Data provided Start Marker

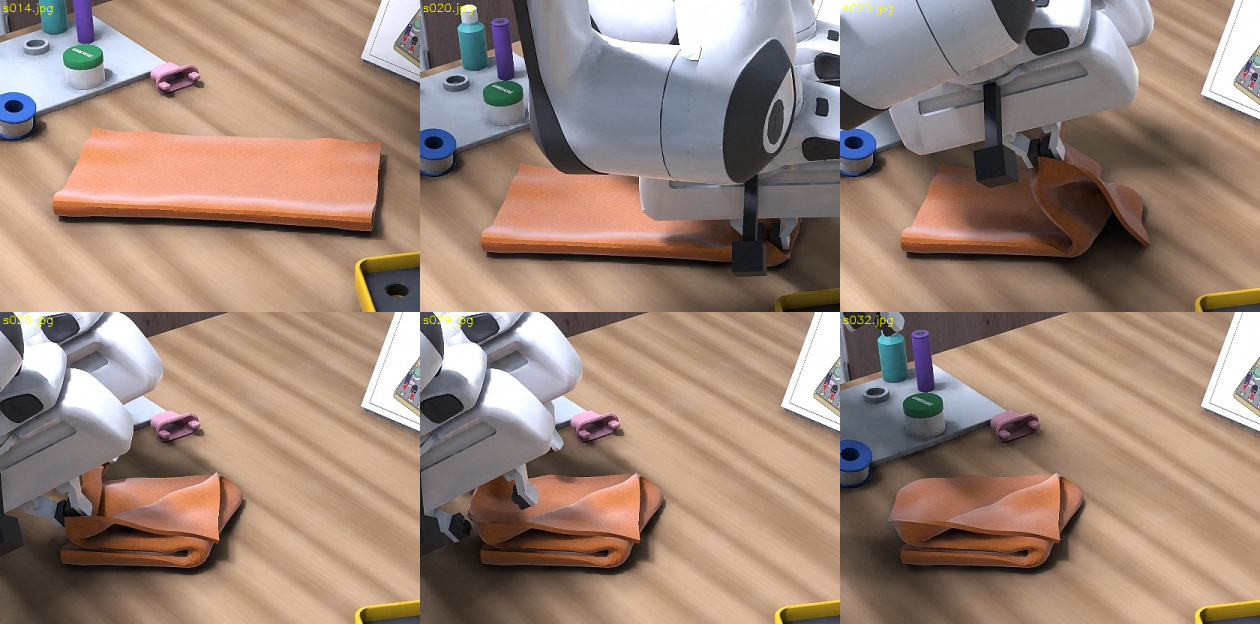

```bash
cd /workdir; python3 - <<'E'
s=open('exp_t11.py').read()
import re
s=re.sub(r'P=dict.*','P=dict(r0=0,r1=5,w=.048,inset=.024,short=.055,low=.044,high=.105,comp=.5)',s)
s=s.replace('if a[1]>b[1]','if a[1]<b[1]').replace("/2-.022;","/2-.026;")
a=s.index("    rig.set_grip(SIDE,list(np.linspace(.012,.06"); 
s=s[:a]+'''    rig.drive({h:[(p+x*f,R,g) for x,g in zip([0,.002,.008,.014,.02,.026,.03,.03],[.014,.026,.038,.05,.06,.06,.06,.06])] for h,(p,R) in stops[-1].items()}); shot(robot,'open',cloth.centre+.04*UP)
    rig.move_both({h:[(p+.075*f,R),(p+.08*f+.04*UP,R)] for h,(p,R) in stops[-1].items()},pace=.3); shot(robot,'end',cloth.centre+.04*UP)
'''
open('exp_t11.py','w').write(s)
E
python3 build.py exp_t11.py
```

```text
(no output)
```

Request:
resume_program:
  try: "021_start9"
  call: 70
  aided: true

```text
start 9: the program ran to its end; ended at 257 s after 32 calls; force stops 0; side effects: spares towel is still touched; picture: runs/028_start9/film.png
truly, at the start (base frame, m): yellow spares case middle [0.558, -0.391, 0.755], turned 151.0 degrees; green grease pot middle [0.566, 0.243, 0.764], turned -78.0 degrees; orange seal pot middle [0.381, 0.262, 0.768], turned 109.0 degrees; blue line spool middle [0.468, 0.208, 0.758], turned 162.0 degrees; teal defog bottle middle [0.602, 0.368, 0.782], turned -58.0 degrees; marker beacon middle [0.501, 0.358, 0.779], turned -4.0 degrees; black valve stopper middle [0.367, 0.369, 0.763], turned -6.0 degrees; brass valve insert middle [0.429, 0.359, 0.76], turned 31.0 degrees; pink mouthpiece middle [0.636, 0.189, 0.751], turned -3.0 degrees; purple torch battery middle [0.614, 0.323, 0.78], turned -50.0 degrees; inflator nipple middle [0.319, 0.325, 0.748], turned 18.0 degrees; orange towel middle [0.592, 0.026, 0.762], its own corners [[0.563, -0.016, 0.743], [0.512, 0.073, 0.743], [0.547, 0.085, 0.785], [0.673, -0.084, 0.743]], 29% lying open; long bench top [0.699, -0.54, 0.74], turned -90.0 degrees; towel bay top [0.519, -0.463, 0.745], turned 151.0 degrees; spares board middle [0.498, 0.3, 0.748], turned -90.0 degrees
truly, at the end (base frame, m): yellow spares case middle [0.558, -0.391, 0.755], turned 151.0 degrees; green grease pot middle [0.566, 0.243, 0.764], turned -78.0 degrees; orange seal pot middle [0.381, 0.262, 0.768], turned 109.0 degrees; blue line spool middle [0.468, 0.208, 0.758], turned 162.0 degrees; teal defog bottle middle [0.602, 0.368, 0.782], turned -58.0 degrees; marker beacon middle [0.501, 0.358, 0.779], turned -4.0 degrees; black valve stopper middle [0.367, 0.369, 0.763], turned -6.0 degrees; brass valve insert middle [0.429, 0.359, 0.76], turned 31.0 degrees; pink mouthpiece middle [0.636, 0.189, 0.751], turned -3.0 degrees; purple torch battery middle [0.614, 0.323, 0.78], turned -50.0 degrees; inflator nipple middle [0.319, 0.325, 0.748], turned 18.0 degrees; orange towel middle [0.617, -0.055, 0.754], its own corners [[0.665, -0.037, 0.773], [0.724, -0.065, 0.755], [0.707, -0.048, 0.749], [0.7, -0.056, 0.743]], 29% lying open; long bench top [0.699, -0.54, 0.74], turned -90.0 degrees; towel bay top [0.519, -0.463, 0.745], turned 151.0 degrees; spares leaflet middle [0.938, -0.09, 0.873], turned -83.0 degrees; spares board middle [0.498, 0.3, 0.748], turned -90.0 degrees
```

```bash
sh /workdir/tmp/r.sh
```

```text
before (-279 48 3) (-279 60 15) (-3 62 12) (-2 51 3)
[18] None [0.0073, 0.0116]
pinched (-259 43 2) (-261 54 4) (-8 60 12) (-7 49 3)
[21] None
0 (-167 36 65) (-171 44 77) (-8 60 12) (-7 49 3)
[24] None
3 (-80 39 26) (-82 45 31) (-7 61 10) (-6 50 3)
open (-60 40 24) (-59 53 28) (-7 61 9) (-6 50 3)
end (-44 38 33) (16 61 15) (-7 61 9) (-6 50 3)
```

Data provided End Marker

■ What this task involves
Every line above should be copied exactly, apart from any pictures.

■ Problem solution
```bash
cd /workdir; python3 - <<'E'
s=open('exp_t11.py').read()
import re
s=re.sub(r'P=dict.*','P=dict(r0=0,r1=5,w=.048,inset=.024,short=.055,low=.044,high=.105,comp=.5)',s)
s=s.replace('if a[1]>b[1]','if a[1]<b[1]').replace("/2-.022;","/2-.026;")
a=s.index("    rig.set_grip(SIDE,list(np.linspace(.012,.06"); 
s=s[:a]+'''    rig.drive({h:[(p+x*f,R,g) for x,g in zip([0,.002,.008,.014,.02,.026,.03,.03],[.014,.026,.038,.05,.06,.06,.06,.06])] for h,(p,R) in stops[-1].items()}); shot(robot,'open',cloth.centre+.04*UP)
    rig.move_both({h:[(p+.075*f,R),(p+.08*f+.04*UP,R)] for h,(p,R) in stops[-1].items()},pace=.3); shot(robot,'end',cloth.centre+.04*UP)
'''
open('exp_t11.py','w').write(s)
E
python3 build.py exp_t11.py
```

```text
(no output)
```

Request:
resume_program:
  try: "021_start9"
  call: 70
  aided: true

```text
start 9: the program ran to its end; ended at 257 s after 32 calls; force stops 0; side effects: spares towel is still touched; picture: runs/028_start9/film.png
truly, at the start (base frame, m): yellow spares case middle [0.558, -0.391, 0.755], turned 151.0 degrees; green grease pot middle [0.566, 0.243, 0.764], turned -78.0 degrees; orange seal pot middle [0.381, 0.262, 0.768], turned 109.0 degrees; blue line spool middle [0.468, 0.208, 0.758], turned 162.0 degrees; teal defog bottle middle [0.602, 0.368, 0.782], turned -58.0 degrees; marker beacon middle [0.501, 0.358, 0.779], turned -4.0 degrees; black valve stopper middle [0.367, 0.369, 0.763], turned -6.0 degrees; brass valve insert middle [0.429, 0.359, 0.76], turned 31.0 degrees; pink mouthpiece middle [0.636, 0.189, 0.751], turned -3.0 degrees; purple torch battery middle [0.614, 0.323, 0.78], turned -50.0 degrees; inflator nipple middle [0.319, 0.325, 0.748], turned 18.0 degrees; orange towel middle [0.592, 0.026, 0.762], its own corners [[0.563, -0.016, 0.743], [0.512, 0.073, 0.743], [0.547, 0.085, 0.785], [0.673, -0.084, 0.743]], 29% lying open; long bench top [0.699, -0.54, 0.74], turned -90.0 degrees; towel bay top [0.519, -0.463, 0.745], turned 151.0 degrees; spares board middle [0.498, 0.3, 0.748], turned -90.0 degrees
truly, at the end (base frame, m): yellow spares case middle [0.558, -0.391, 0.755], turned 151.0 degrees; green grease pot middle [0.566, 0.243, 0.764], turned -78.0 degrees; orange seal pot middle [0.381, 0.262, 0.768], turned 109.0 degrees; blue line spool middle [0.468, 0.208, 0.758], turned 162.0 degrees; teal defog bottle middle [0.602, 0.368, 0.782], turned -58.0 degrees; marker beacon middle [0.501, 0.358, 0.779], turned -4.0 degrees; black valve stopper middle [0.367, 0.369, 0.763], turned -6.0 degrees; brass valve insert middle [0.429, 0.359, 0.76], turned 31.0 degrees; pink mouthpiece middle [0.636, 0.189, 0.751], turned -3.0 degrees; purple torch battery middle [0.614, 0.323, 0.78], turned -50.0 degrees; inflator nipple middle [0.319, 0.325, 0.748], turned 18.0 degrees; orange towel middle [0.617, -0.055, 0.754], its own corners [[0.665, -0.037, 0.773], [0.724, -0.065, 0.755], [0.707, -0.048, 0.749], [0.7, -0.056, 0.743]], 29% lying open; long bench top [0.699, -0.54, 0.74], turned -90.0 degrees; towel bay top [0.519, -0.463, 0.745], turned 151.0 degrees; spares leaflet middle [0.938, -0.09, 0.873], turned -83.0 degrees; spares board middle [0.498, 0.3, 0.748], turned -90.0 degrees
```

```bash
sh /workdir/tmp/r.sh
```

```text
before (-279 48 3) (-279 60 15) (-3 62 12) (-2 51 3)
[18] None [0.0073, 0.0116]
pinched (-259 43 2) (-261 54 4) (-8 60 12) (-7 49 3)
[21] None
0 (-167 36 65) (-171 44 77) (-8 60 12) (-7 49 3)
[24] None
3 (-80 39 26) (-82 45 31) (-7 61 10) (-6 50 3)
open (-60 40 24) (-59 53 28) (-7 61 9) (-6 50 3)
end (-44 38 33) (16 61 15) (-7 61 9) (-6 50 3)
```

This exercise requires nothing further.